The conformational change in AT on heparin-binding mediates its inhibition of factor Xa. For thrombin inhibition, however, thrombin must also bind to the heparin polymer at a site proximal to the pentasaccharide. The highly negative charge density of heparin contributes to its very strong electrostatic interaction with thrombin. The formation of a ternary complex between AT, thrombin, and heparin results in the inactivation of thrombin. For this reason, heparin’s activity against thrombin is size-dependent, with the ternary complex requiring at least 18 saccharide units for efficient formation. In contrast, antifactor Xa activity requires only the pentasaccharide binding site.

This size difference has led to the development of low-molecular-weight heparins(LMWHs) and, more recently, to fondaparinux as pharmaceutical anticoagulants. LMWHs and fondaparinux target antifactor Xa activity rather than antithrombin activity, with the aim of facilitating a more subtle regulation of coagulation and an improved therapeutic index. The chemical structure of fondaparinux is shown above.
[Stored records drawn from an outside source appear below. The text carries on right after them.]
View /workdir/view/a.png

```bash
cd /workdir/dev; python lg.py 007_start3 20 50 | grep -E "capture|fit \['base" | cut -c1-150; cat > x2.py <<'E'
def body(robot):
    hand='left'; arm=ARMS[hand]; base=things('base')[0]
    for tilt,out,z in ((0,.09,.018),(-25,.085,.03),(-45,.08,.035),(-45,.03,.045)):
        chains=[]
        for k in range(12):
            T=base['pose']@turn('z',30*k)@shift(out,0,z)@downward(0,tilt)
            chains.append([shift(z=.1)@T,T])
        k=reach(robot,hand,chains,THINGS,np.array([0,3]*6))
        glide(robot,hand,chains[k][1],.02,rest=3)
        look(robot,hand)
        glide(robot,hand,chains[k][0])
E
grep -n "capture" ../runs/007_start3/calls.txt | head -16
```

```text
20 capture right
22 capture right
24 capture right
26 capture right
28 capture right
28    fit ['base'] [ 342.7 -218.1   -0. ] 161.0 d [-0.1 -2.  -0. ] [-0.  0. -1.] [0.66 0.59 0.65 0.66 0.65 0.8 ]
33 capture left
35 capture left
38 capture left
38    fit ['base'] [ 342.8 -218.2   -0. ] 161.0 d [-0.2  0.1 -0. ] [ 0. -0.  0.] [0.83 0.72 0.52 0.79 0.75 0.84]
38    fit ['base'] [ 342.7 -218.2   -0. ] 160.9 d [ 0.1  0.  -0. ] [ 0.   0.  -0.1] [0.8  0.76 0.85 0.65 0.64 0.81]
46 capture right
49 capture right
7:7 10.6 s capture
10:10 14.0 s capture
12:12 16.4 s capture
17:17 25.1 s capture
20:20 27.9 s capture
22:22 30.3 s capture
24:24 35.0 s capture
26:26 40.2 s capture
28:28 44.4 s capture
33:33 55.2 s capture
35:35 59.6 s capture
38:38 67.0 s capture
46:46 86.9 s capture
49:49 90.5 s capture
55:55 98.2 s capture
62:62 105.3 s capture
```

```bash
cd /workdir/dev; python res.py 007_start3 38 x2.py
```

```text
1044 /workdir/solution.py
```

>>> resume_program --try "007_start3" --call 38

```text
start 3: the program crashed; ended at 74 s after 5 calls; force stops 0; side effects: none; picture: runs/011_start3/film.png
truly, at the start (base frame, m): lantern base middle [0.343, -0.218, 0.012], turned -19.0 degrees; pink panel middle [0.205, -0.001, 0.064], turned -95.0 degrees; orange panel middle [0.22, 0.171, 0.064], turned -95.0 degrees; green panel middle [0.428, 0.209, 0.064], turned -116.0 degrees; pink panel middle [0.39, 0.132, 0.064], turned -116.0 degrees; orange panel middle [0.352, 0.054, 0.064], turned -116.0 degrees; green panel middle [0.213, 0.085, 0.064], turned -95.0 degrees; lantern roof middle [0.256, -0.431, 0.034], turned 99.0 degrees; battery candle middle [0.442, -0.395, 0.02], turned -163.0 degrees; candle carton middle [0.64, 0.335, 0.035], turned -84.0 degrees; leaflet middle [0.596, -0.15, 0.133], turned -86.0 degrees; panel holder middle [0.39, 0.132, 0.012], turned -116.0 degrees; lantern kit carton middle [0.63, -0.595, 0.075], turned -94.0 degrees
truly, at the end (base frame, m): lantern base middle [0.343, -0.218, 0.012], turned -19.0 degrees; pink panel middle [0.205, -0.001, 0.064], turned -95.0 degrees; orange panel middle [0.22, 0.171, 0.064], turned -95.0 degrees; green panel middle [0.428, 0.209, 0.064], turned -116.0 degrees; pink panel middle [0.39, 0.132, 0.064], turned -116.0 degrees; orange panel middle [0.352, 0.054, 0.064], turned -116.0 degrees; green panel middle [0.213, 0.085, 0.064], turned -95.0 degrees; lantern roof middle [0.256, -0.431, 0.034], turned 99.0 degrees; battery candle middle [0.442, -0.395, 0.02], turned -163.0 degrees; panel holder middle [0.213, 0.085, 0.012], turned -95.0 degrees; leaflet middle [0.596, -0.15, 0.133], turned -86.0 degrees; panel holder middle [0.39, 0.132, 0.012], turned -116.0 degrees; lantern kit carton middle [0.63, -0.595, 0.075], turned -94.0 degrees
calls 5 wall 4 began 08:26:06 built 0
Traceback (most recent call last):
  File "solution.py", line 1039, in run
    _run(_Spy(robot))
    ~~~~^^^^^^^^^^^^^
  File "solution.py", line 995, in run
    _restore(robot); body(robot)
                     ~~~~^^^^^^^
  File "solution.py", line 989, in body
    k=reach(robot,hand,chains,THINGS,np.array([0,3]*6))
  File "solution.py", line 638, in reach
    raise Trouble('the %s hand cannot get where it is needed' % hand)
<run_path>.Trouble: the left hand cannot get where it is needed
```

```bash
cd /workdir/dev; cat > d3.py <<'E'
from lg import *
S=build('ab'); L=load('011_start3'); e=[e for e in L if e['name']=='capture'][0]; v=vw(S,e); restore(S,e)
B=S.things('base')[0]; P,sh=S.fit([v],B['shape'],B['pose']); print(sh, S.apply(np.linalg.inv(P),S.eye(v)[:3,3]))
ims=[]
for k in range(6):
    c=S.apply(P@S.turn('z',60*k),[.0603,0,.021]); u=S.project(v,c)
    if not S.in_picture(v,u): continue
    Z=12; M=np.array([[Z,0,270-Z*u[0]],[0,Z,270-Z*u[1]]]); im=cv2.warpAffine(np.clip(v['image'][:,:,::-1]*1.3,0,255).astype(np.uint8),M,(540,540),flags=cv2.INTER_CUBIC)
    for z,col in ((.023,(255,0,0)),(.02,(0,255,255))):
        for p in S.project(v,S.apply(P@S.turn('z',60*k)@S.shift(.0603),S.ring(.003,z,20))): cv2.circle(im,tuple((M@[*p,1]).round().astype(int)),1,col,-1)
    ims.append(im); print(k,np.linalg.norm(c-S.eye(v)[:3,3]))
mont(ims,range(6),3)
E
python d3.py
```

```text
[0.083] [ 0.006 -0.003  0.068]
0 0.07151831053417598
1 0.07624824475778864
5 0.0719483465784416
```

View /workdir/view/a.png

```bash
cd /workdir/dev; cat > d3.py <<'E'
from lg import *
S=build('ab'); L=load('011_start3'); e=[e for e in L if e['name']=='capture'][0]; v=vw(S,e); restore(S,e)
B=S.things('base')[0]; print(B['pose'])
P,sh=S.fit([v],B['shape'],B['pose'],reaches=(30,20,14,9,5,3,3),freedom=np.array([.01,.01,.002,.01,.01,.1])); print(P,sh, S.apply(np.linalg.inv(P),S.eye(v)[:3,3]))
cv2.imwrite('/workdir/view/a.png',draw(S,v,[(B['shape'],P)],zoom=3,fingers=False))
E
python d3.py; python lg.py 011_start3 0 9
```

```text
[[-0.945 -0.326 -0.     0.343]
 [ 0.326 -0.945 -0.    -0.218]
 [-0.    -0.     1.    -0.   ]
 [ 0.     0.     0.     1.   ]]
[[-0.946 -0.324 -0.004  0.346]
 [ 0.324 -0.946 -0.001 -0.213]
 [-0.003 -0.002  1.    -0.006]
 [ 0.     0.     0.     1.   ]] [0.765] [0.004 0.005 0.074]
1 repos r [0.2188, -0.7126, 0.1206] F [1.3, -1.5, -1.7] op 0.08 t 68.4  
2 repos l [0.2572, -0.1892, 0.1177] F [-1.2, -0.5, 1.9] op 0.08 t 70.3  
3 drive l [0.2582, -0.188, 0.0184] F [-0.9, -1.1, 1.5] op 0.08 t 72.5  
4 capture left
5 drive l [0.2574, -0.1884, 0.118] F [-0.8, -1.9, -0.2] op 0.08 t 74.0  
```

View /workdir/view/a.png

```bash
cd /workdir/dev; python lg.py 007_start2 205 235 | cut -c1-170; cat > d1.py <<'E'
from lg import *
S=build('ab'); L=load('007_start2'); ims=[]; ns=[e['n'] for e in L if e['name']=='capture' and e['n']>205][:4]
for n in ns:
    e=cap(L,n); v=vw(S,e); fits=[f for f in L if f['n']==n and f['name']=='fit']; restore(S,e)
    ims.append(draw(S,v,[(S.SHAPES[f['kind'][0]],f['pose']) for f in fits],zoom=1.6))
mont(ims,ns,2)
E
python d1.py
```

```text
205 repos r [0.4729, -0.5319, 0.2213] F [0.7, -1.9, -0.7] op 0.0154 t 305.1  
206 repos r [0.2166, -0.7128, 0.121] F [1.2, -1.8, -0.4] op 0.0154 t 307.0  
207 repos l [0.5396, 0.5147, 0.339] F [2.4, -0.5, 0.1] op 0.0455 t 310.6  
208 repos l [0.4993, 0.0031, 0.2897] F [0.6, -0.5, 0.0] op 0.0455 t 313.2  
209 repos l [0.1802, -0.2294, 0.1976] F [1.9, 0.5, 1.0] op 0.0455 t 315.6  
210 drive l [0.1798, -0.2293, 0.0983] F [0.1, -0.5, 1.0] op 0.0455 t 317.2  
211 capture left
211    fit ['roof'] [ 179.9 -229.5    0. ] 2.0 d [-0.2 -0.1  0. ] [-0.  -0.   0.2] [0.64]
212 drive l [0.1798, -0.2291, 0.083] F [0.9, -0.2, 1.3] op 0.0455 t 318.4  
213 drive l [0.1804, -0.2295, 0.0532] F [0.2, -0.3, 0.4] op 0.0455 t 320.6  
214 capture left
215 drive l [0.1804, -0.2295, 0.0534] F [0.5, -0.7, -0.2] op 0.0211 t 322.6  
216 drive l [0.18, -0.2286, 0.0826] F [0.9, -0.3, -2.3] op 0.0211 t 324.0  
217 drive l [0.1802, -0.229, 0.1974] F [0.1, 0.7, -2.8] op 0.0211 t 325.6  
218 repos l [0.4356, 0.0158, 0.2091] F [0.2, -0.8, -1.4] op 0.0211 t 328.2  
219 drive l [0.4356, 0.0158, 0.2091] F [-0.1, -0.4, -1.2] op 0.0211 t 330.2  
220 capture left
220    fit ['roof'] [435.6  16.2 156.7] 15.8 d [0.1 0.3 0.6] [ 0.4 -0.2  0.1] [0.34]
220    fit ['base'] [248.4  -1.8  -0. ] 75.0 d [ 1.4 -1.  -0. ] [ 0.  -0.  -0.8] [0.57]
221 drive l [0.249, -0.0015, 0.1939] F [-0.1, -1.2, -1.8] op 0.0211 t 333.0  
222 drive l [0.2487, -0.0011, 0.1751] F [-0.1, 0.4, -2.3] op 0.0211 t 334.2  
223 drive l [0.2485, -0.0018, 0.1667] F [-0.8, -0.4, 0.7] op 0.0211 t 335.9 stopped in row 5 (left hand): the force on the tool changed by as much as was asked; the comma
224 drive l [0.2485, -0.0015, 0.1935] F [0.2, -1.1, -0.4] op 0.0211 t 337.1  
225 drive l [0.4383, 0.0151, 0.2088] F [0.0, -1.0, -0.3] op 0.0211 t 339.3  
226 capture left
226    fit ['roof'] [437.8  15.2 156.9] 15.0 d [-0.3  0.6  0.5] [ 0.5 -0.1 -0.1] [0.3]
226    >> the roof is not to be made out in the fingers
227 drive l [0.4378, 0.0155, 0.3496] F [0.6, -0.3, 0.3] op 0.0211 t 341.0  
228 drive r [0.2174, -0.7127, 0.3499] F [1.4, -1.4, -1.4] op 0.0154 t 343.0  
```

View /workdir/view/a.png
It is a synthetic pentasaccharide, whose chemical structure is almost identical to the AT binding pentasaccharide sequence that can be found within polymeric heparin and heparan sulfate.

With LMWH and fondaparinux, the risk of osteoporosis and heparin-induced thrombocytopenia (HIT) is reduced. Monitoring of the activated partial thromboplastin time is also not required and does not reflect the anticoagulant effect, as APTT is insensitive to alterations in factor Xa.

Danaparoid, a mixture of heparan sulfate, dermatan sulfate, and chondroitin sulfate can be used as an anticoagulant in patients having developed HIT. Because danaparoid does not contain heparin or heparin fragments, cross-reactivity of danaparoid with heparin-induced antibodies is reported as less than 10%.

The effects of heparin are measured in the lab by the partial thromboplastin time (aPTT), one of the measures of the time it takes the blood plasma to clot. Partial thromboplastin time should not be confused with prothrombin time, or PT, which measures blood clotting time through a different pathway of the coagulation cascade.
Heparin enhances ATIII activity and neutralizes “activated serine protease coagulation factors.”